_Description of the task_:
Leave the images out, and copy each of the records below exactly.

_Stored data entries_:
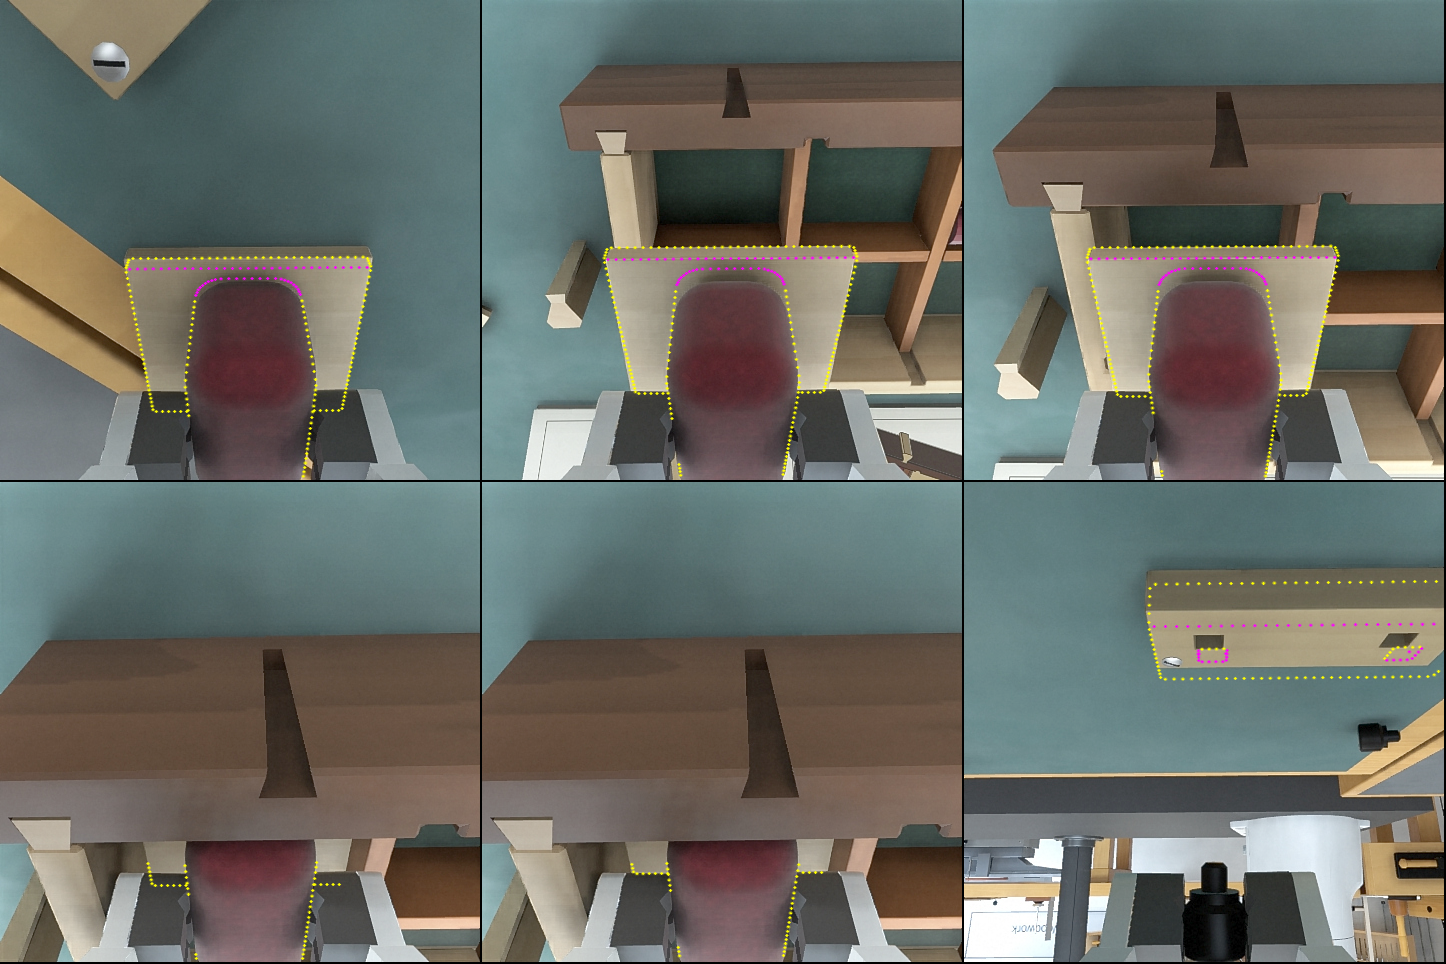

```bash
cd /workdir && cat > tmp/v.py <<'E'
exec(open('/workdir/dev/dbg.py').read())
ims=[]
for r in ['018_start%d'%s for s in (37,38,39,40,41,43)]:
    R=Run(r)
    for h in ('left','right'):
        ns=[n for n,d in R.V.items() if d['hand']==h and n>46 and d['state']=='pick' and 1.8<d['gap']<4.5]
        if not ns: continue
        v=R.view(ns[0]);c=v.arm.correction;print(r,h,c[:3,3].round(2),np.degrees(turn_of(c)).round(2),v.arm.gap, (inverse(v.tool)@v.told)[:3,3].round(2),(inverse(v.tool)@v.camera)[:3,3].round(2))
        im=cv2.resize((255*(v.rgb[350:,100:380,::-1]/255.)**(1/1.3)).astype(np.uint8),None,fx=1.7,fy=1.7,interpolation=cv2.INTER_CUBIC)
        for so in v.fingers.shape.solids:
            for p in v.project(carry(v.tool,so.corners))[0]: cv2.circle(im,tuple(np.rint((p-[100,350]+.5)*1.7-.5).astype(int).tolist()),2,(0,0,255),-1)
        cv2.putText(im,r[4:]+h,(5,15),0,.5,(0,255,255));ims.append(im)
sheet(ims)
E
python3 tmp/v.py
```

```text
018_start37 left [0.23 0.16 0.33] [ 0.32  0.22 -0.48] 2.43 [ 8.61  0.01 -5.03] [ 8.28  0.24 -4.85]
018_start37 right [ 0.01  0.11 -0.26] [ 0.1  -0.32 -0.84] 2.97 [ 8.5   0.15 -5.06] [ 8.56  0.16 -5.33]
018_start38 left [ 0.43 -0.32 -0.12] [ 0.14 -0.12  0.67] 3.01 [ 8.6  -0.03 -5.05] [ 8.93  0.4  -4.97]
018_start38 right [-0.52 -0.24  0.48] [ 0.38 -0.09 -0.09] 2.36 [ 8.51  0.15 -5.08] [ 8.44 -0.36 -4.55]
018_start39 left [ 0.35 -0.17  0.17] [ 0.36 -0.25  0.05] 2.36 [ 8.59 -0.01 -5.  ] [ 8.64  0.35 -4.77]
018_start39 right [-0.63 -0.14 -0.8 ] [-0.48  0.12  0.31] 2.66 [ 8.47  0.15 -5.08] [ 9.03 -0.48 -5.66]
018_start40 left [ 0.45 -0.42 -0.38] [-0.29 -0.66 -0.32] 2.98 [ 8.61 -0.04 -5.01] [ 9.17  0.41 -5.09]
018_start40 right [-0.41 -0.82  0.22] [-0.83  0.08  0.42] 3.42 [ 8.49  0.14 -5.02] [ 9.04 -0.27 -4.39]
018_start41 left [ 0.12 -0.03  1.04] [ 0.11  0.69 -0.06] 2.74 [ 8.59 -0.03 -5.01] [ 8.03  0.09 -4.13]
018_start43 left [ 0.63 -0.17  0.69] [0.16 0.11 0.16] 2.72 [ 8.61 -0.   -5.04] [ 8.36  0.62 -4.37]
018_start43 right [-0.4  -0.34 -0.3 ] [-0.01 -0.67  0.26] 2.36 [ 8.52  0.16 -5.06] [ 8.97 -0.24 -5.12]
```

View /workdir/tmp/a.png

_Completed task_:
```bash
cd /workdir && cat > tmp/v.py <<'E'
exec(open('/workdir/dev/dbg.py').read())
ims=[]
for r in ['018_start%d'%s for s in (37,38,39,40,41,43)]:
    R=Run(r)
    for h in ('left','right'):
        ns=[n for n,d in R.V.items() if d['hand']==h and n>46 and d['state']=='pick' and 1.8<d['gap']<4.5]
        if not ns: continue
        v=R.view(ns[0]);c=v.arm.correction;print(r,h,c[:3,3].round(2),np.degrees(turn_of(c)).round(2),v.arm.gap, (inverse(v.tool)@v.told)[:3,3].round(2),(inverse(v.tool)@v.camera)[:3,3].round(2))
        im=cv2.resize((255*(v.rgb[350:,100:380,::-1]/255.)**(1/1.3)).astype(np.uint8),None,fx=1.7,fy=1.7,interpolation=cv2.INTER_CUBIC)
        for so in v.fingers.shape.solids:
            for p in v.project(carry(v.tool,so.corners))[0]: cv2.circle(im,tuple(np.rint((p-[100,350]+.5)*1.7-.5).astype(int).tolist()),2,(0,0,255),-1)
        cv2.putText(im,r[4:]+h,(5,15),0,.5,(0,255,255));ims.append(im)
sheet(ims)
E
python3 tmp/v.py
```

```text
018_start37 left [0.23 0.16 0.33] [ 0.32  0.22 -0.48] 2.43 [ 8.61  0.01 -5.03] [ 8.28  0.24 -4.85]
018_start37 right [ 0.01  0.11 -0.26] [ 0.1  -0.32 -0.84] 2.97 [ 8.5   0.15 -5.06] [ 8.56  0.16 -5.33]
018_start38 left [ 0.43 -0.32 -0.12] [ 0.14 -0.12  0.67] 3.01 [ 8.6  -0.03 -5.05] [ 8.93  0.4  -4.97]
018_start38 right [-0.52 -0.24  0.48] [ 0.38 -0.09 -0.09] 2.36 [ 8.51  0.15 -5.08] [ 8.44 -0.36 -4.55]
018_start39 left [ 0.35 -0.17  0.17] [ 0.36 -0.25  0.05] 2.36 [ 8.59 -0.01 -5.  ] [ 8.64  0.35 -4.77]
018_start39 right [-0.63 -0.14 -0.8 ] [-0.48  0.12  0.31] 2.66 [ 8.47  0.15 -5.08] [ 9.03 -0.48 -5.66]
018_start40 left [ 0.45 -0.42 -0.38] [-0.29 -0.66 -0.32] 2.98 [ 8.61 -0.04 -5.01] [ 9.17  0.41 -5.09]
018_start40 right [-0.41 -0.82  0.22] [-0.83  0.08  0.42] 3.42 [ 8.49  0.14 -5.02] [ 9.04 -0.27 -4.39]
018_start41 left [ 0.12 -0.03  1.04] [ 0.11  0.69 -0.06] 2.74 [ 8.59 -0.03 -5.01] [ 8.03  0.09 -4.13]
018_start43 left [ 0.63 -0.17  0.69] [0.16 0.11 0.16] 2.72 [ 8.61 -0.   -5.04] [ 8.36  0.62 -4.37]
018_start43 right [-0.4  -0.34 -0.3 ] [-0.01 -0.67  0.26] 2.36 [ 8.52  0.16 -5.06] [ 8.97 -0.24 -5.12]
```

View /workdir/tmp/a.png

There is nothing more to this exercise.